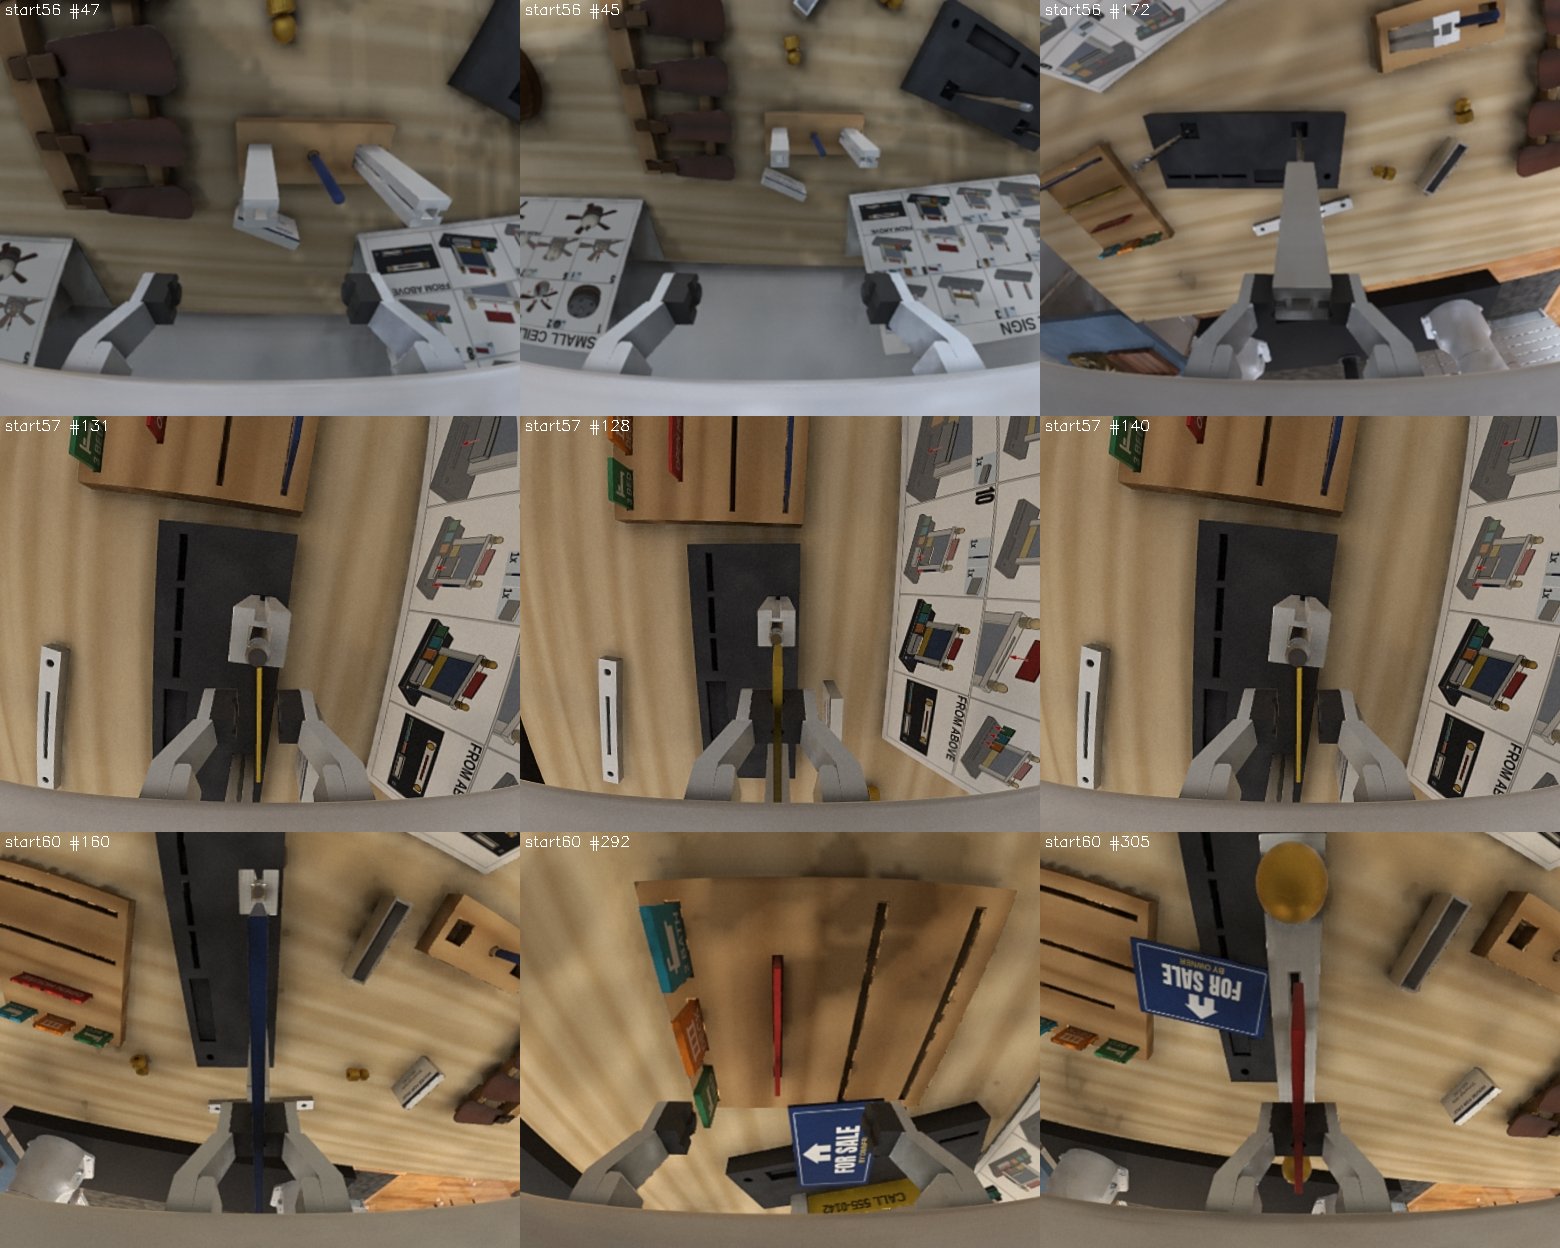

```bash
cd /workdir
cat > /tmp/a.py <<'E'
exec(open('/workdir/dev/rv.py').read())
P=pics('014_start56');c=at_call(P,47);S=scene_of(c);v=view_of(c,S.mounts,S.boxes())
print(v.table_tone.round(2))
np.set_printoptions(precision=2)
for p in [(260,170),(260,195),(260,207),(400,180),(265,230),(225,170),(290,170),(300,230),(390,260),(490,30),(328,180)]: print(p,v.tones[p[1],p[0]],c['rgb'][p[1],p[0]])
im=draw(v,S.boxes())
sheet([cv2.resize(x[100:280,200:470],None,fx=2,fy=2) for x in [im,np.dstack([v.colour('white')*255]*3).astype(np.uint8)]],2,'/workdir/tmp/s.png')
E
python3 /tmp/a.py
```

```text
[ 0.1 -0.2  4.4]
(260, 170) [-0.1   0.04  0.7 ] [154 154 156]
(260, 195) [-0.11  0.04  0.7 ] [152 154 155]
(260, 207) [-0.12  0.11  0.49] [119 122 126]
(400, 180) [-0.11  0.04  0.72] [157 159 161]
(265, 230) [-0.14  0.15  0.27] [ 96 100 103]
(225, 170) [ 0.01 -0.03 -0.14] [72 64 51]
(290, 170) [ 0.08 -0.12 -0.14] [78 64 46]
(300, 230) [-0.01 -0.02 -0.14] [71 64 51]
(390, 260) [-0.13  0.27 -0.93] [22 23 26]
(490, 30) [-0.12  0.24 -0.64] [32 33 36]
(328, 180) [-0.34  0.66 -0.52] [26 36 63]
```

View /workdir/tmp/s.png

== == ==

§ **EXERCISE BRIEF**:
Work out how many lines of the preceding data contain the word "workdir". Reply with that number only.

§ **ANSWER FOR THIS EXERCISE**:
4